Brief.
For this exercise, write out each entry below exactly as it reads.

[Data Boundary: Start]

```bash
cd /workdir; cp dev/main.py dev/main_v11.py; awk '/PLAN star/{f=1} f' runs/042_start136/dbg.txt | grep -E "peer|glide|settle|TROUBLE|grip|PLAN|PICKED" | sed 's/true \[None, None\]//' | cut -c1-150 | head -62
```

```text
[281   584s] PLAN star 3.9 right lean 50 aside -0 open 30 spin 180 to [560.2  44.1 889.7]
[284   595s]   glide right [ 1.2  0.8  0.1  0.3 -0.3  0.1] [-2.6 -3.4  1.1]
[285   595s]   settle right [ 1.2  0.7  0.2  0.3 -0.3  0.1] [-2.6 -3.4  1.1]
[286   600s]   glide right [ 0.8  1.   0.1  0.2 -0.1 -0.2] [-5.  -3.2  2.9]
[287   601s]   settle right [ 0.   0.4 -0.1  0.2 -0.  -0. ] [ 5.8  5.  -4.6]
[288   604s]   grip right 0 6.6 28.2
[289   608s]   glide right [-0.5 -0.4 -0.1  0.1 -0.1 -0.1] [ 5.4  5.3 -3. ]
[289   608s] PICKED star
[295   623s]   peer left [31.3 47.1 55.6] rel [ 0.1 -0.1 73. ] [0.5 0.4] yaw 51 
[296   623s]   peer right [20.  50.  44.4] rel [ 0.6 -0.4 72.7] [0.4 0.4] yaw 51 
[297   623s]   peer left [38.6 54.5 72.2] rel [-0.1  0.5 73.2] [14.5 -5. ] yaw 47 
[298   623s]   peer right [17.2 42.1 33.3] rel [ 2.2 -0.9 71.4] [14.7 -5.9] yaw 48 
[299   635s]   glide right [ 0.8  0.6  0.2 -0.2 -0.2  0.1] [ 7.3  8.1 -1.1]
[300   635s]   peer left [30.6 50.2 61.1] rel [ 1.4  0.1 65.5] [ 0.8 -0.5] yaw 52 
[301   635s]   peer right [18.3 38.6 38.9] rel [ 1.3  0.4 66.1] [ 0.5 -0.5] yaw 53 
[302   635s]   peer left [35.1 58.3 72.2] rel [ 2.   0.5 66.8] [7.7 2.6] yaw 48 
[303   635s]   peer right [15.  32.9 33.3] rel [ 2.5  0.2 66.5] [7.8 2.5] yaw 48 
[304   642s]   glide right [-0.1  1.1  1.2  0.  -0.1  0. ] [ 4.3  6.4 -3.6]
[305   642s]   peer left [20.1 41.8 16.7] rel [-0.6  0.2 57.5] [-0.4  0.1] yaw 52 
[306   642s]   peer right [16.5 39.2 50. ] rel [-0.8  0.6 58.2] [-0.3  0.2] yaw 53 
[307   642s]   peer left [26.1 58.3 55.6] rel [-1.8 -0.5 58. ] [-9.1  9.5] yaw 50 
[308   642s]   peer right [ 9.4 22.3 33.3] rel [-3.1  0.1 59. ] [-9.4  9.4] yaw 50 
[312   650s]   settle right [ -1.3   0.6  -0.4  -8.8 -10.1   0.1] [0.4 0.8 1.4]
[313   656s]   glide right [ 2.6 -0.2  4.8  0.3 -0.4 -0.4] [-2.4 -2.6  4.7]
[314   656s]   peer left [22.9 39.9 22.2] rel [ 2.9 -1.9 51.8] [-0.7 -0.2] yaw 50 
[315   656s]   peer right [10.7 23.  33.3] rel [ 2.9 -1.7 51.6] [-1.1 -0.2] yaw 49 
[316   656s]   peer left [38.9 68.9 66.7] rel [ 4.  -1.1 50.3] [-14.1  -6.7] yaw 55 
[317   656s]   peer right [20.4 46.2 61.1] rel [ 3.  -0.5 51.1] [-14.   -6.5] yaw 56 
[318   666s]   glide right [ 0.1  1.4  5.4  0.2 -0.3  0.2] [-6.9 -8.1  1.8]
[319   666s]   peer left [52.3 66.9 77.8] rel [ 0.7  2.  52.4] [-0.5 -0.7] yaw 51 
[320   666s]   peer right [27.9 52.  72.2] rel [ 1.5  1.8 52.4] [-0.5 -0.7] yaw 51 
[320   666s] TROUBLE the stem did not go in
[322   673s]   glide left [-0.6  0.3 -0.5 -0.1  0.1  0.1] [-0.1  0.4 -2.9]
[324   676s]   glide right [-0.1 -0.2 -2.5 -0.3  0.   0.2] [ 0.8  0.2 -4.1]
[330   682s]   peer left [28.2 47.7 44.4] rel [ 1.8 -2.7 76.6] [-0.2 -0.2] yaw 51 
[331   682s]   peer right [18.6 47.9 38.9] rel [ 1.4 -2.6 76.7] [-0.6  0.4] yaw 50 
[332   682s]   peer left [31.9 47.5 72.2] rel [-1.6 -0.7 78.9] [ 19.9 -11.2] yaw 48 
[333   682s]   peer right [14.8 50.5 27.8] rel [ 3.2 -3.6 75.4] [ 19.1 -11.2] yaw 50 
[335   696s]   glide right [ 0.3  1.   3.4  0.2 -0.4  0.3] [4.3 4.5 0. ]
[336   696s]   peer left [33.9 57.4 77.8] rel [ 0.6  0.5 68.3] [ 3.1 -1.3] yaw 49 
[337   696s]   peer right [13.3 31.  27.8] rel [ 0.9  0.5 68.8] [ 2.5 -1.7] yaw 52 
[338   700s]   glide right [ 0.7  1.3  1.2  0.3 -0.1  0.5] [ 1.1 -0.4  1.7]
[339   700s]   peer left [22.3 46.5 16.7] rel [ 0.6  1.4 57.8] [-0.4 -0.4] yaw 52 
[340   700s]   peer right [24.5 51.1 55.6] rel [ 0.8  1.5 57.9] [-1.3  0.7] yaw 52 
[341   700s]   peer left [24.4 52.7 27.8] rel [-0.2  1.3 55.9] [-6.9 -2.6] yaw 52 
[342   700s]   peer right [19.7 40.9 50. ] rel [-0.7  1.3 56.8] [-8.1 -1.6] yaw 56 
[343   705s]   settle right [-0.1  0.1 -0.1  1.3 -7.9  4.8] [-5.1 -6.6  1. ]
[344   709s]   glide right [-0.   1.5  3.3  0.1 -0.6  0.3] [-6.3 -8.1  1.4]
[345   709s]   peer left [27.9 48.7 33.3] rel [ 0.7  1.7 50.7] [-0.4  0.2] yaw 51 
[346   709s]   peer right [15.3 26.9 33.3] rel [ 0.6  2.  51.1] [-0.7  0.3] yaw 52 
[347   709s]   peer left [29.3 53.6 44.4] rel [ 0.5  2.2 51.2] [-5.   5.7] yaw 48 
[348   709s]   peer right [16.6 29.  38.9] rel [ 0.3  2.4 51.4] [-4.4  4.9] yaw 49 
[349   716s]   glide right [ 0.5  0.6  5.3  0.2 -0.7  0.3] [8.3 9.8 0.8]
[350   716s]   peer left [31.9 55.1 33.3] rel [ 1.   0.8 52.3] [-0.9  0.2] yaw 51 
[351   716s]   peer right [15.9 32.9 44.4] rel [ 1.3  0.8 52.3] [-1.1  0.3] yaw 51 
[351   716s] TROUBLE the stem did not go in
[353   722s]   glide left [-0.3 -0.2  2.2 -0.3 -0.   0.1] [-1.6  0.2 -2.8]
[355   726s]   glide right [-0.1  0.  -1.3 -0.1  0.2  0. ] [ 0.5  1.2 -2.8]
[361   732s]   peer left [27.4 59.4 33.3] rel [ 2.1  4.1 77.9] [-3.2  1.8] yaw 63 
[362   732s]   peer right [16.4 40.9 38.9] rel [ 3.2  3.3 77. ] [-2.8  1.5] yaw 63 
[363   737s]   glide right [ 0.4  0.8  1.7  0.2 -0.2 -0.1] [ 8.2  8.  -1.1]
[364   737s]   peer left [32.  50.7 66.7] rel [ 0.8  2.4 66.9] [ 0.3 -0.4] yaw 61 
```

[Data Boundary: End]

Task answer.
```bash
cd /workdir; cp dev/main.py dev/main_v11.py; awk '/PLAN star/{f=1} f' runs/042_start136/dbg.txt | grep -E "peer|glide|settle|TROUBLE|grip|PLAN|PICKED" | sed 's/true \[None, None\]//' | cut -c1-150 | head -62
```

```text
[281   584s] PLAN star 3.9 right lean 50 aside -0 open 30 spin 180 to [560.2  44.1 889.7]
[284   595s]   glide right [ 1.2  0.8  0.1  0.3 -0.3  0.1] [-2.6 -3.4  1.1]
[285   595s]   settle right [ 1.2  0.7  0.2  0.3 -0.3  0.1] [-2.6 -3.4  1.1]
[286   600s]   glide right [ 0.8  1.   0.1  0.2 -0.1 -0.2] [-5.  -3.2  2.9]
[287   601s]   settle right [ 0.   0.4 -0.1  0.2 -0.  -0. ] [ 5.8  5.  -4.6]
[288   604s]   grip right 0 6.6 28.2
[289   608s]   glide right [-0.5 -0.4 -0.1  0.1 -0.1 -0.1] [ 5.4  5.3 -3. ]
[289   608s] PICKED star
[295   623s]   peer left [31.3 47.1 55.6] rel [ 0.1 -0.1 73. ] [0.5 0.4] yaw 51 
[296   623s]   peer right [20.  50.  44.4] rel [ 0.6 -0.4 72.7] [0.4 0.4] yaw 51 
[297   623s]   peer left [38.6 54.5 72.2] rel [-0.1  0.5 73.2] [14.5 -5. ] yaw 47 
[298   623s]   peer right [17.2 42.1 33.3] rel [ 2.2 -0.9 71.4] [14.7 -5.9] yaw 48 
[299   635s]   glide right [ 0.8  0.6  0.2 -0.2 -0.2  0.1] [ 7.3  8.1 -1.1]
[300   635s]   peer left [30.6 50.2 61.1] rel [ 1.4  0.1 65.5] [ 0.8 -0.5] yaw 52 
[301   635s]   peer right [18.3 38.6 38.9] rel [ 1.3  0.4 66.1] [ 0.5 -0.5] yaw 53 
[302   635s]   peer left [35.1 58.3 72.2] rel [ 2.   0.5 66.8] [7.7 2.6] yaw 48 
[303   635s]   peer right [15.  32.9 33.3] rel [ 2.5  0.2 66.5] [7.8 2.5] yaw 48 
[304   642s]   glide right [-0.1  1.1  1.2  0.  -0.1  0. ] [ 4.3  6.4 -3.6]
[305   642s]   peer left [20.1 41.8 16.7] rel [-0.6  0.2 57.5] [-0.4  0.1] yaw 52 
[306   642s]   peer right [16.5 39.2 50. ] rel [-0.8  0.6 58.2] [-0.3  0.2] yaw 53 
[307   642s]   peer left [26.1 58.3 55.6] rel [-1.8 -0.5 58. ] [-9.1  9.5] yaw 50 
[308   642s]   peer right [ 9.4 22.3 33.3] rel [-3.1  0.1 59. ] [-9.4  9.4] yaw 50 
[312   650s]   settle right [ -1.3   0.6  -0.4  -8.8 -10.1   0.1] [0.4 0.8 1.4]
[313   656s]   glide right [ 2.6 -0.2  4.8  0.3 -0.4 -0.4] [-2.4 -2.6  4.7]
[314   656s]   peer left [22.9 39.9 22.2] rel [ 2.9 -1.9 51.8] [-0.7 -0.2] yaw 50 
[315   656s]   peer right [10.7 23.  33.3] rel [ 2.9 -1.7 51.6] [-1.1 -0.2] yaw 49 
[316   656s]   peer left [38.9 68.9 66.7] rel [ 4.  -1.1 50.3] [-14.1  -6.7] yaw 55 
[317   656s]   peer right [20.4 46.2 61.1] rel [ 3.  -0.5 51.1] [-14.   -6.5] yaw 56 
[318   666s]   glide right [ 0.1  1.4  5.4  0.2 -0.3  0.2] [-6.9 -8.1  1.8]
[319   666s]   peer left [52.3 66.9 77.8] rel [ 0.7  2.  52.4] [-0.5 -0.7] yaw 51 
[320   666s]   peer right [27.9 52.  72.2] rel [ 1.5  1.8 52.4] [-0.5 -0.7] yaw 51 
[320   666s] TROUBLE the stem did not go in
[322   673s]   glide left [-0.6  0.3 -0.5 -0.1  0.1  0.1] [-0.1  0.4 -2.9]
[324   676s]   glide right [-0.1 -0.2 -2.5 -0.3  0.   0.2] [ 0.8  0.2 -4.1]
[330   682s]   peer left [28.2 47.7 44.4] rel [ 1.8 -2.7 76.6] [-0.2 -0.2] yaw 51 
[331   682s]   peer right [18.6 47.9 38.9] rel [ 1.4 -2.6 76.7] [-0.6  0.4] yaw 50 
[332   682s]   peer left [31.9 47.5 72.2] rel [-1.6 -0.7 78.9] [ 19.9 -11.2] yaw 48 
[333   682s]   peer right [14.8 50.5 27.8] rel [ 3.2 -3.6 75.4] [ 19.1 -11.2] yaw 50 
[335   696s]   glide right [ 0.3  1.   3.4  0.2 -0.4  0.3] [4.3 4.5 0. ]
[336   696s]   peer left [33.9 57.4 77.8] rel [ 0.6  0.5 68.3] [ 3.1 -1.3] yaw 49 
[337   696s]   peer right [13.3 31.  27.8] rel [ 0.9  0.5 68.8] [ 2.5 -1.7] yaw 52 
[338   700s]   glide right [ 0.7  1.3  1.2  0.3 -0.1  0.5] [ 1.1 -0.4  1.7]
[339   700s]   peer left [22.3 46.5 16.7] rel [ 0.6  1.4 57.8] [-0.4 -0.4] yaw 52 
[340   700s]   peer right [24.5 51.1 55.6] rel [ 0.8  1.5 57.9] [-1.3  0.7] yaw 52 
[341   700s]   peer left [24.4 52.7 27.8] rel [-0.2  1.3 55.9] [-6.9 -2.6] yaw 52 
[342   700s]   peer right [19.7 40.9 50. ] rel [-0.7  1.3 56.8] [-8.1 -1.6] yaw 56 
[343   705s]   settle right [-0.1  0.1 -0.1  1.3 -7.9  4.8] [-5.1 -6.6  1. ]
[344   709s]   glide right [-0.   1.5  3.3  0.1 -0.6  0.3] [-6.3 -8.1  1.4]
[345   709s]   peer left [27.9 48.7 33.3] rel [ 0.7  1.7 50.7] [-0.4  0.2] yaw 51 
[346   709s]   peer right [15.3 26.9 33.3] rel [ 0.6  2.  51.1] [-0.7  0.3] yaw 52 
[347   709s]   peer left [29.3 53.6 44.4] rel [ 0.5  2.2 51.2] [-5.   5.7] yaw 48 
[348   709s]   peer right [16.6 29.  38.9] rel [ 0.3  2.4 51.4] [-4.4  4.9] yaw 49 
[349   716s]   glide right [ 0.5  0.6  5.3  0.2 -0.7  0.3] [8.3 9.8 0.8]
[350   716s]   peer left [31.9 55.1 33.3] rel [ 1.   0.8 52.3] [-0.9  0.2] yaw 51 
[351   716s]   peer right [15.9 32.9 44.4] rel [ 1.3  0.8 52.3] [-1.1  0.3] yaw 51 
[351   716s] TROUBLE the stem did not go in
[353   722s]   glide left [-0.3 -0.2  2.2 -0.3 -0.   0.1] [-1.6  0.2 -2.8]
[355   726s]   glide right [-0.1  0.  -1.3 -0.1  0.2  0. ] [ 0.5  1.2 -2.8]
[361   732s]   peer left [27.4 59.4 33.3] rel [ 2.1  4.1 77.9] [-3.2  1.8] yaw 63 
[362   732s]   peer right [16.4 40.9 38.9] rel [ 3.2  3.3 77. ] [-2.8  1.5] yaw 63 
[363   737s]   glide right [ 0.4  0.8  1.7  0.2 -0.2 -0.1] [ 8.2  8.  -1.1]
[364   737s]   peer left [32.  50.7 66.7] rel [ 0.8  2.4 66.9] [ 0.3 -0.4] yaw 61 
```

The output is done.